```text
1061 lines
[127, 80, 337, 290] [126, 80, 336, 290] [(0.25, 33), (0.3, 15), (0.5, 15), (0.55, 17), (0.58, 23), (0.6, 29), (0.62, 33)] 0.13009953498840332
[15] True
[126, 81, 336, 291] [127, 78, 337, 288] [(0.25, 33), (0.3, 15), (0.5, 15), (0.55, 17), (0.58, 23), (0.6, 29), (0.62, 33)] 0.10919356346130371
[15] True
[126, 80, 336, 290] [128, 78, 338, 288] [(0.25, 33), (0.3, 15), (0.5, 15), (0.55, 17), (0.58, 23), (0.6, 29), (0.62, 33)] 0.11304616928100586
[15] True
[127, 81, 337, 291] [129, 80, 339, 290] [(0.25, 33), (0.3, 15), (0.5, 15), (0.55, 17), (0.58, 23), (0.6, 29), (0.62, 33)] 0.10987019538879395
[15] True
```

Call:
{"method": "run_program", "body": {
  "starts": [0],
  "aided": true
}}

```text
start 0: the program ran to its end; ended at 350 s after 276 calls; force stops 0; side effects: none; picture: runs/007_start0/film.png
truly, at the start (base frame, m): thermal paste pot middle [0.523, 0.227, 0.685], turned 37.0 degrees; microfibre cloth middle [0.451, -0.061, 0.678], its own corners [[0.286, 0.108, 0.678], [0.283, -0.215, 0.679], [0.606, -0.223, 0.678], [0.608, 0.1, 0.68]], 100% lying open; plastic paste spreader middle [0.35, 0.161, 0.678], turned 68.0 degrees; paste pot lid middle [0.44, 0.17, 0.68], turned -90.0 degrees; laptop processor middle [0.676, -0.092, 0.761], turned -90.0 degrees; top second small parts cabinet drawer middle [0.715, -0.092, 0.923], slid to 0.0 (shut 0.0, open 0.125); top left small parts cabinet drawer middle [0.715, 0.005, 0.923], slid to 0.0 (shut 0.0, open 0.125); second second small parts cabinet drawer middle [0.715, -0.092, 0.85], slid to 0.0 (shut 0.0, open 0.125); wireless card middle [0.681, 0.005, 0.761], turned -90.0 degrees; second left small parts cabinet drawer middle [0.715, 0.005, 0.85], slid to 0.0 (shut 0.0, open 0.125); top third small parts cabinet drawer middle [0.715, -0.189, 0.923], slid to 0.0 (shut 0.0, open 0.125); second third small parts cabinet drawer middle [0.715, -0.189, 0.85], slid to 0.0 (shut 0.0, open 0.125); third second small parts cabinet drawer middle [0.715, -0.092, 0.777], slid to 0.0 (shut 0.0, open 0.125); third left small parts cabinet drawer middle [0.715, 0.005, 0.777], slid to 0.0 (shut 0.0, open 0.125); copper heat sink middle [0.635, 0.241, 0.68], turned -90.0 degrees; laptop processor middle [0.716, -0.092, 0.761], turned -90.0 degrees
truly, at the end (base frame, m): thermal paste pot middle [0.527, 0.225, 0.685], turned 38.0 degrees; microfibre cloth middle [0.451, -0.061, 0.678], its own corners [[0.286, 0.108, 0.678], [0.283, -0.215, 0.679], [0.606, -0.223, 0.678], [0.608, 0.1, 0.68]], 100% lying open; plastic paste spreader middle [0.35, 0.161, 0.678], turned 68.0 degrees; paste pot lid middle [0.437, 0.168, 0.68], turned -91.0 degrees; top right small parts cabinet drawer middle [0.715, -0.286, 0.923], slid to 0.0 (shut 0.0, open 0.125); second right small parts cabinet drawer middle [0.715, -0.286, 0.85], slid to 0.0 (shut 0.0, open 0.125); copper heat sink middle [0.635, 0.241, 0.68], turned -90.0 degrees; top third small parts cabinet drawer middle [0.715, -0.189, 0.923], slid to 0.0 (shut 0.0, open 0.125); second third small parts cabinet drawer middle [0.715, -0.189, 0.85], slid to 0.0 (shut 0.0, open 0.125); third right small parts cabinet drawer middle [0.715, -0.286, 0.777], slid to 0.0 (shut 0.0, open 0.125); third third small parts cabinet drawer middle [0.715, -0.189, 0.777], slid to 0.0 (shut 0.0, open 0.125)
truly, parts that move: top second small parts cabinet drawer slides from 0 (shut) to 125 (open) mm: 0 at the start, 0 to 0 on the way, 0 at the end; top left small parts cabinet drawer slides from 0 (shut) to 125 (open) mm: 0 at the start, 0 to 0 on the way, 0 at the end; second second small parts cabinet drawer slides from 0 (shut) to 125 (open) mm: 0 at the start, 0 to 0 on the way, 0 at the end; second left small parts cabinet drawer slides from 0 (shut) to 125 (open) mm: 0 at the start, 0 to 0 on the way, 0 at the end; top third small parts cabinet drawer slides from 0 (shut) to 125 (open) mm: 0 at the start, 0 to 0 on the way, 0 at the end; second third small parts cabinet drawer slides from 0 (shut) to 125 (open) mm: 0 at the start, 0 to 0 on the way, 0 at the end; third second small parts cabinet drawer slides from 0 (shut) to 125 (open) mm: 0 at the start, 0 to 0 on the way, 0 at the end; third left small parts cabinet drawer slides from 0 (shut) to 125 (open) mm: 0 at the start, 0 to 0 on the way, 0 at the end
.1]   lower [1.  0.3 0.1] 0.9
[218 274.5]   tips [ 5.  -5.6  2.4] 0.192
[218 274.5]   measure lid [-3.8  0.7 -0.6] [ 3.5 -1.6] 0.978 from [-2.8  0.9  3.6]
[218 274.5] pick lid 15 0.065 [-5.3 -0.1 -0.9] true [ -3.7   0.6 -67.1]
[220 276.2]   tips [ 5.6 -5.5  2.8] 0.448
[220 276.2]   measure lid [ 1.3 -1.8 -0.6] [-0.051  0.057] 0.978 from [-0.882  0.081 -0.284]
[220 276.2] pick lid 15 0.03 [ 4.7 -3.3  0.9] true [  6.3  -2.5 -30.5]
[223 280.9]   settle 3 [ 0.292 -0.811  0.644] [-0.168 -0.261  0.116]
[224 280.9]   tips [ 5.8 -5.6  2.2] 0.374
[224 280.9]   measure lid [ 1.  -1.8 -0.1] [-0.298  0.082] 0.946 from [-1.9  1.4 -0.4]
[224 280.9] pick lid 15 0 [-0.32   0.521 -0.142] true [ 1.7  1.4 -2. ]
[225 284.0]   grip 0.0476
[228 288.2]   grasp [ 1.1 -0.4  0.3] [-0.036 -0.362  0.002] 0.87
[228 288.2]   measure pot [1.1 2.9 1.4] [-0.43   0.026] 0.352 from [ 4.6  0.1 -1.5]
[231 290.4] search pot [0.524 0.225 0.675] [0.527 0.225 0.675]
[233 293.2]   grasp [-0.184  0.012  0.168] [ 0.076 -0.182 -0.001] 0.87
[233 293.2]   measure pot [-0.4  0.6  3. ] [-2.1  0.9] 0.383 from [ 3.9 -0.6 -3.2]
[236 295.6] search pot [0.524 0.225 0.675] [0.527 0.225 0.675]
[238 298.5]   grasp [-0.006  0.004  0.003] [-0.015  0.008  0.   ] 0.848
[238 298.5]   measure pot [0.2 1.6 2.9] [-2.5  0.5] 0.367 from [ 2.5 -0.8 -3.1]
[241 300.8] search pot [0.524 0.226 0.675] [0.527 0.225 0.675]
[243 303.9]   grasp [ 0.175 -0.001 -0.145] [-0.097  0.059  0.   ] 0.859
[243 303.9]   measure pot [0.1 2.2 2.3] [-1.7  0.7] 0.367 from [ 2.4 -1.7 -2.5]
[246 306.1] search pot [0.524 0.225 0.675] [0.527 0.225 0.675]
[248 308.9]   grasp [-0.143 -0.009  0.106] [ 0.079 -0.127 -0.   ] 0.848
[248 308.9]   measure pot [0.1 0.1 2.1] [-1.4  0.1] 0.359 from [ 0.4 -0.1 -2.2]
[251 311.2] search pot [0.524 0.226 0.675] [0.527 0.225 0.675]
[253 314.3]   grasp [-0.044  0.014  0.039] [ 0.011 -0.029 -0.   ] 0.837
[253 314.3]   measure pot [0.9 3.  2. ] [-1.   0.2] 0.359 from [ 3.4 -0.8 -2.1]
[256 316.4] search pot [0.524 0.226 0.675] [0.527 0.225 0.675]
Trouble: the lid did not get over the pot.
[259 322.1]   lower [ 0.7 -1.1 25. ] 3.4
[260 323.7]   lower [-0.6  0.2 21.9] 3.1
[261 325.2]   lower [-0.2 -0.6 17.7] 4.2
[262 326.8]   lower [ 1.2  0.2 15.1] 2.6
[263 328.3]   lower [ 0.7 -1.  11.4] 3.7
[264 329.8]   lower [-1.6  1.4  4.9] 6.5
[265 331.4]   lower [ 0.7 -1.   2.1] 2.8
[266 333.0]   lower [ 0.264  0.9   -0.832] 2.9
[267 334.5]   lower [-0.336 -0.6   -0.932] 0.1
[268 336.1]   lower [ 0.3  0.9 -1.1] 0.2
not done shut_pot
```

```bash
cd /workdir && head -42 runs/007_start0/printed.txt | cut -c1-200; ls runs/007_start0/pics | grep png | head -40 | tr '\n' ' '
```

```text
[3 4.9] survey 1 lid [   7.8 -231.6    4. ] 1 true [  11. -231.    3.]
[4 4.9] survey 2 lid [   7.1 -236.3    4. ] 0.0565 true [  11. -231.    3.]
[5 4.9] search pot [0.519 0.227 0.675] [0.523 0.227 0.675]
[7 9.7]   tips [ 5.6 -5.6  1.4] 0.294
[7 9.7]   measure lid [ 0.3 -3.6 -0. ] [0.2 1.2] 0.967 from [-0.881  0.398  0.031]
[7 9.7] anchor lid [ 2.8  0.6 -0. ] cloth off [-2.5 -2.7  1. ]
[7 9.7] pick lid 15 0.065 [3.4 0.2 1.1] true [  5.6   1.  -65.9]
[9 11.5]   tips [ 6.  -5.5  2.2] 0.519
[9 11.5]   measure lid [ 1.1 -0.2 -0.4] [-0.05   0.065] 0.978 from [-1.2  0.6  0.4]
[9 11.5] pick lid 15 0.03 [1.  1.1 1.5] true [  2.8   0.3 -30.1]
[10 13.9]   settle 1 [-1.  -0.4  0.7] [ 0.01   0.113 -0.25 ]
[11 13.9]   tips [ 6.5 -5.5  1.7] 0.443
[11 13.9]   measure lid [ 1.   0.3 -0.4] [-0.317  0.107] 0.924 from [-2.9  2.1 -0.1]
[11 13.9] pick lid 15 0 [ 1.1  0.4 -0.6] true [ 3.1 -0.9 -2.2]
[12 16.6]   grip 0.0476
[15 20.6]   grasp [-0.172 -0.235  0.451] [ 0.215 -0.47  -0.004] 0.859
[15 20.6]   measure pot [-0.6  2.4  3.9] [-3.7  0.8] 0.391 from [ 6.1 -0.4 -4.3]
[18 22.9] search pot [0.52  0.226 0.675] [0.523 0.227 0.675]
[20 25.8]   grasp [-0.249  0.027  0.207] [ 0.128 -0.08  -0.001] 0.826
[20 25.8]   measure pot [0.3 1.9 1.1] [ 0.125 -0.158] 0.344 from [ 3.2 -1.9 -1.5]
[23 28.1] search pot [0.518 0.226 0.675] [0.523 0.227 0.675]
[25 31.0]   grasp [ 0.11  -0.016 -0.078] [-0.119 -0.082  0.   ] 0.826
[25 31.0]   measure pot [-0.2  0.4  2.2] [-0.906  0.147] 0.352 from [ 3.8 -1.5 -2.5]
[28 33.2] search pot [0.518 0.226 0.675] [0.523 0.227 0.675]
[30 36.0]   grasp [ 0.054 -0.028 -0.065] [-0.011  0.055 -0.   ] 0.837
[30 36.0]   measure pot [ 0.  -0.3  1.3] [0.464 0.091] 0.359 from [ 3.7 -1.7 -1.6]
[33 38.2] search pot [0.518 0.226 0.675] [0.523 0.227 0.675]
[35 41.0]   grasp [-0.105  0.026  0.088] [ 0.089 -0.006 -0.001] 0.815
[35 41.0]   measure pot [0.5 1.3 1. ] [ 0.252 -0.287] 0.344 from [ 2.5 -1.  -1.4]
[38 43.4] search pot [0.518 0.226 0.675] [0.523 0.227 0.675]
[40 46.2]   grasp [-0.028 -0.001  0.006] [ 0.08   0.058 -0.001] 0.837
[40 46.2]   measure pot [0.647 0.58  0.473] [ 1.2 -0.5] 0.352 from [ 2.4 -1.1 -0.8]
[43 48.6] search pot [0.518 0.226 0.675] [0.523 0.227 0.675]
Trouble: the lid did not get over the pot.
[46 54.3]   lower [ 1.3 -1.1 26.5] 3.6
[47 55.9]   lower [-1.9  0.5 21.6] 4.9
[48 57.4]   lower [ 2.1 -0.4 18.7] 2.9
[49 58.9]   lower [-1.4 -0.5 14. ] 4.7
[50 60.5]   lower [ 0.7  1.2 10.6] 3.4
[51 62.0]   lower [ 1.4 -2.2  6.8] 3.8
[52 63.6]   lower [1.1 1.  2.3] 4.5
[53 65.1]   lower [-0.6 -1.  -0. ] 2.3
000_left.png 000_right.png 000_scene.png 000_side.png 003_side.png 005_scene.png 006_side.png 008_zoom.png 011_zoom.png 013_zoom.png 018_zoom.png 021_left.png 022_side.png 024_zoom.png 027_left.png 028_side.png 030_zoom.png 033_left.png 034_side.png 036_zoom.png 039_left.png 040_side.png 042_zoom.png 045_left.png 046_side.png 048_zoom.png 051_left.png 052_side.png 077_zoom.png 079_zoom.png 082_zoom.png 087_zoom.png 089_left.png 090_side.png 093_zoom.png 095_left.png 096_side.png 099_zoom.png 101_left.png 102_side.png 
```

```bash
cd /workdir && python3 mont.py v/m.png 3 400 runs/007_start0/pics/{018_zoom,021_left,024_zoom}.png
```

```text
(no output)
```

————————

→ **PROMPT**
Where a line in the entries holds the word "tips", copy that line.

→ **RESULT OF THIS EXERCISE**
[218 274.5]   tips [ 5.  -5.6  2.4] 0.192
[220 276.2]   tips [ 5.6 -5.5  2.8] 0.448
[224 280.9]   tips [ 5.8 -5.6  2.2] 0.374
[7 9.7]   tips [ 5.6 -5.6  1.4] 0.294
[9 11.5]   tips [ 6.  -5.5  2.2] 0.519
[11 13.9]   tips [ 6.5 -5.5  1.7] 0.443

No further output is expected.